2 dirt-cheap dividend giants I’d buy today

Royston Wild looks at two value stars with excellent dividend outlooks.

| More on:

The content of this article was relevant at the time of publishing. Circumstances change continuously and caution should therefore be exercised when relying upon any content contained within this article.

You’re reading a free article with opinions that may differ from The Motley Fool’s Premium Investing Services. Become a Motley Fool member today to get instant access to our top analyst recommendations, in-depth research, investing resources, and more. Learn More.

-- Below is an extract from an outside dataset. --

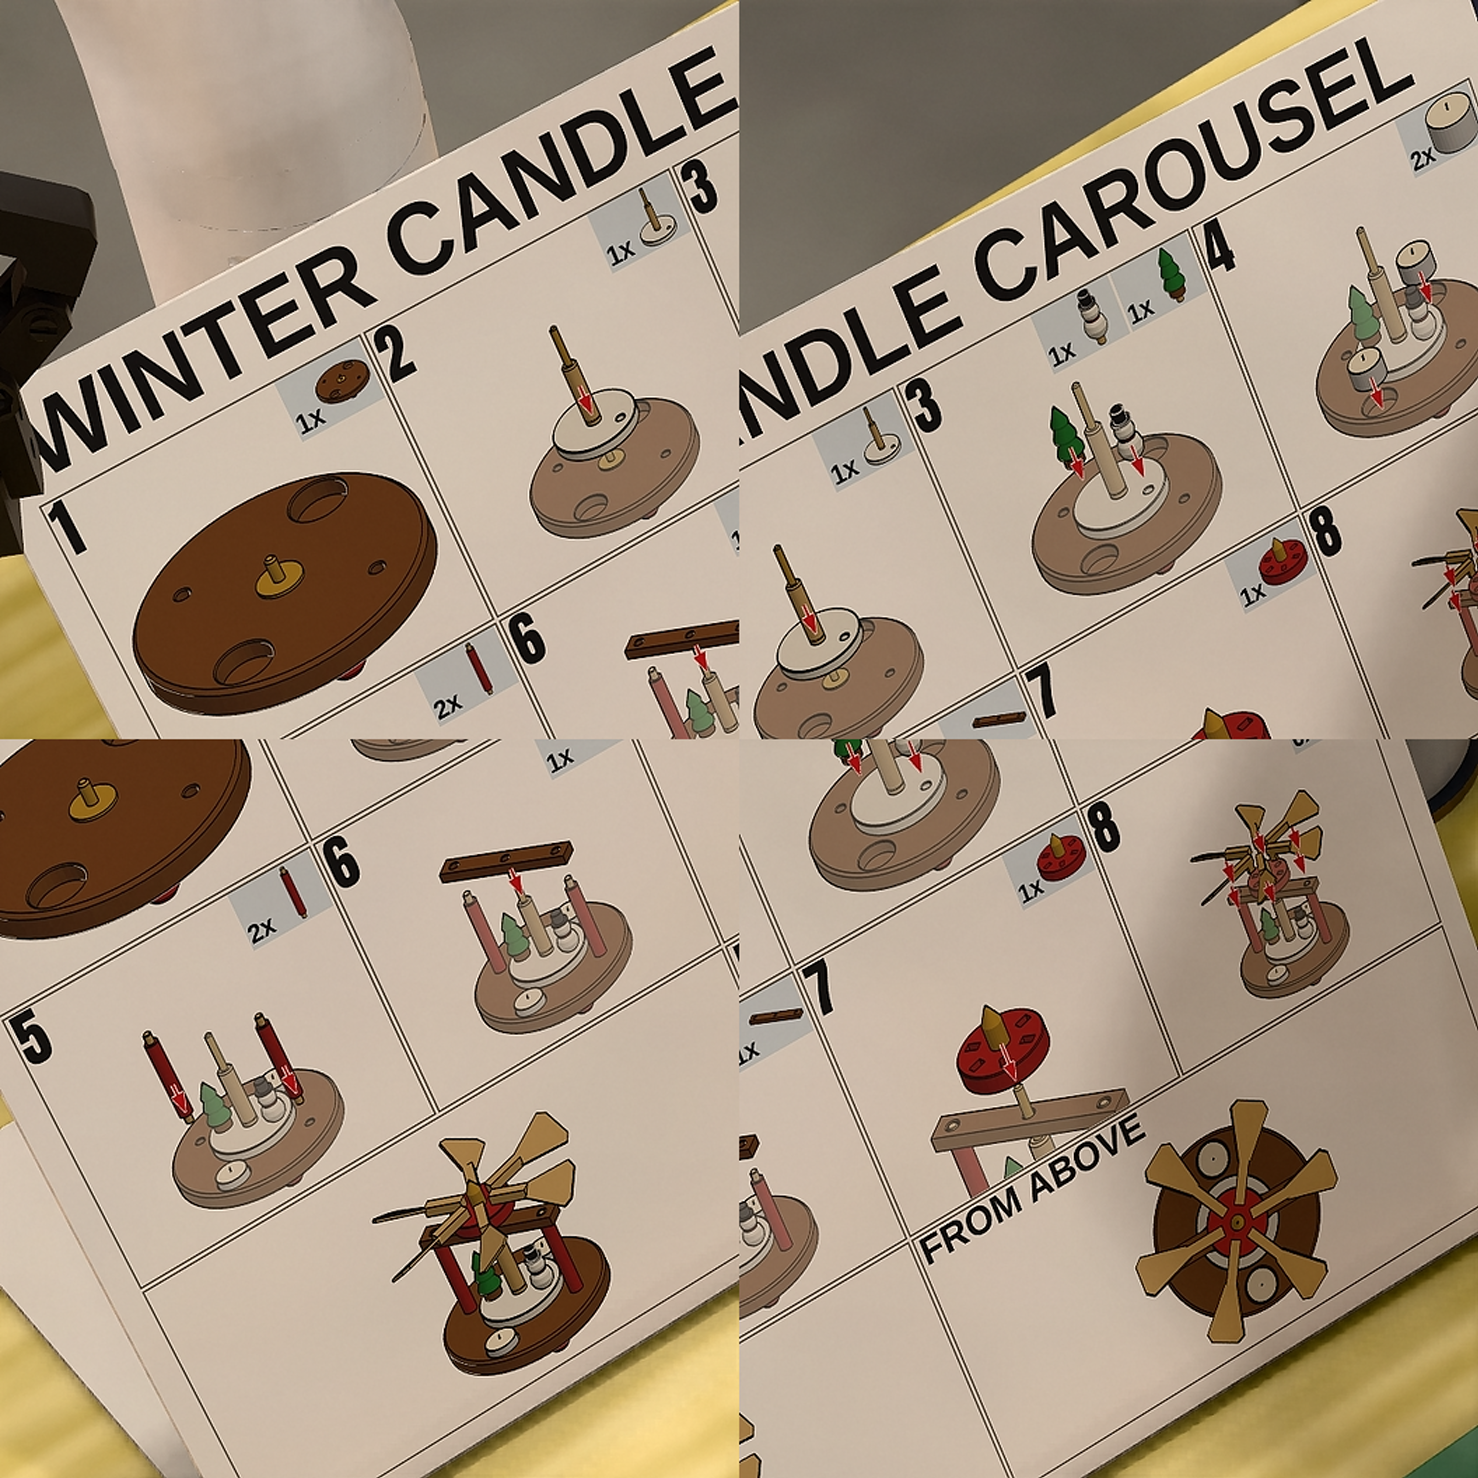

Rank Group (LSE: RNK) remained basically unmoved in Thursday business despite the release of solid trading details. I reckon this should prompt value and dividend chasers in particular to take a closer look.

The owner of the Mecca Bingo and Grosvenor Casino gambling houses announced that like-for-like revenues rose 2% during the 16 weeks to October 15.

Sales at Rank Group’s venues continued to fall during the period, with like-for-like takings at Grosvenor and Mecca ducking 1% and 2% respectively. But once again activity across the company’s digital operations saved the day — at its bingo and casino brands these rose 11% and 34% in the four months.

These robust numbers prompted Rank Group to affirm its predictions for the full year.

Bet on Rank

The FTSE 250 firm’s rampant progress in the fast-growing digital area puts it in great shape to deliver stonking earnings growth in the near term and beyond, in my opinion. And I also think the share’s excellent value for money, which makes it a particularly enticing pick right now.

Even though City predictions suggest a fractional earnings rise in the year to June 2018, this results in a forward P/E ratio of 14.2 times, underneath the broadly-accepted value benchmark of 15 times.

What’s more, I also reckon the Maidenhead firm’s ultra-progressive dividend policy makes it worthy of serious attention. Last year Rank Group lifted the full-year payout to 7.3p per share from 6.5p in the prior period, and the number crunchers are expecting it to leap again to 8.1p in the current year.

As a result, Rank Group rocks up with a meaty 3.5% yield. And thanks to its abundant cash flows and bright profits prospects, I am convinced dividends should continue marching steadily higher.

Check it out

Thanks to recent share price weakness, I reckon McCarthy and Stone (LSE: MCS) is another mega-cheap FTSE 250 dividend share worth checking out right now.

The business, which specialises in the construction of retirement properties, is expected to report a 2% earnings uplift in the 12 months ending August 2017. And McCarthy and Stone’s plans to hike building work at its sites is predicted to drive profits 19% higher in the current fiscal period.

Not only does this forward projection mean that it boasts a P/E ratio of just 9.5 times, but it also carries a corresponding PEG reading of 0.5. These expectations of perky profits expansion are anticipated to feed into extra handsome dividend growth too.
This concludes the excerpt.